Plaintiffs were participants in a defined contribution plan sponsored by their employer, Columbus Regional Healthcare System, Inc. Plaintiffs brought this putative class action against Columbus Regional, alleging that Columbus Regional breached its fiduciary duties under the Employee Retirement Income Security Act, 29 U.S.C. § 1001 et seq. (“ERISA”). Columbus Regional moved to dismiss all of Plaintiffs' claims, arguing that Plaintiffs are merely second-guessing Columbus Regional's investment decisions with the benefit of hindsight. As discussed below, Columbus Regional's motion (ECF No. 13) is denied as to Counts I and II of the complaint. Because Plaintiffs have voluntarily withdrawn Counts III and IV, those claims are dismissed.
MOTION TO DISMISS STANDARD
“To survive a motion to dismiss” under Federal Rule of Civil Procedure 12(b)(6), “a complaint must contain sufficient factual matter, accepted as true, to ‘state a claim to relief that is plausible on its face.'” Ashcroft v. Iqbal, 556 U.S. 662, 678 (2009) (quoting Bell Atl. Corp. v. Twombly, 550 U.S. 544, 570 (2007)).

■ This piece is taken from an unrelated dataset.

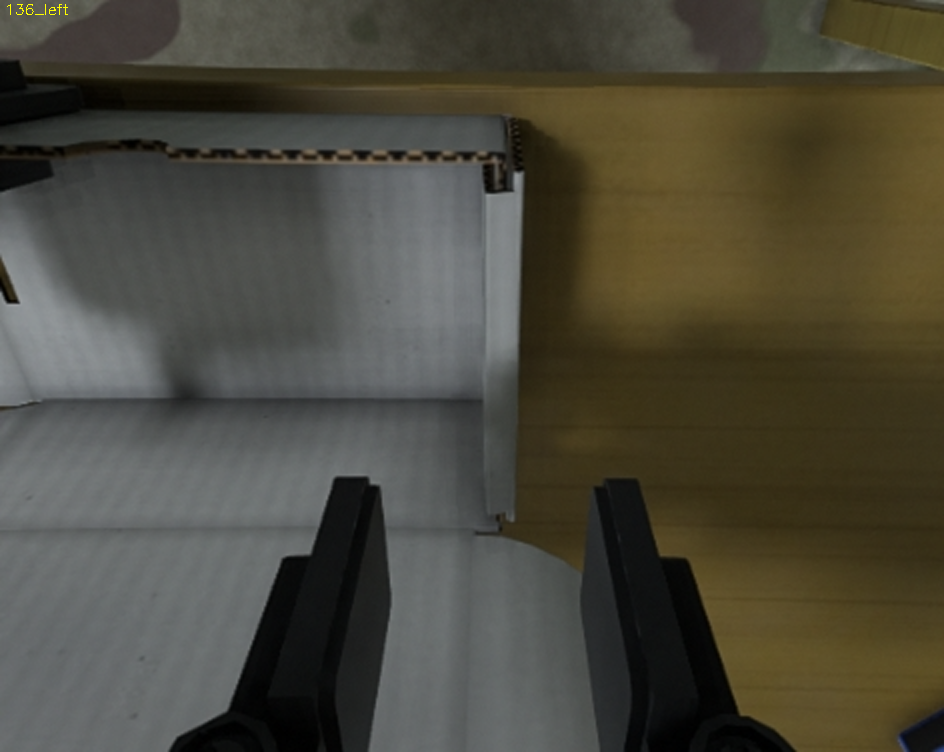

The complaint must include sufficient factual allegations “to raise a right to relief above the speculative level.” Twombly, 550 U.S. at 555. In other words, the factual allegations must “raise a reasonable expectation that discovery will reveal evidence of” the plaintiff's claims. Id. at 556. But “Rule 12(b)(6) does not permit dismissal of a well-pleaded complaint simply because ‘it strikes a savvy judge that actual proof of those facts is improbable.'” Watts v. Fla. Int'l Univ., 495 F.3d 1289, 1295 (11th Cir. 2007) (quoting Twombly, 550 U.S. at 556).
DISCUSSION
Plaintiffs were participants in Columbus Regional's defined contribution plan. In this type of plan, participating employees maintain individual investment accounts funded by their contributions. The participants determine how to invest their funds, although they may choose only from the menu of investment options selected by the plan administrator. Each participant's success is determined by the performance of the chosen investments minus any associated fees.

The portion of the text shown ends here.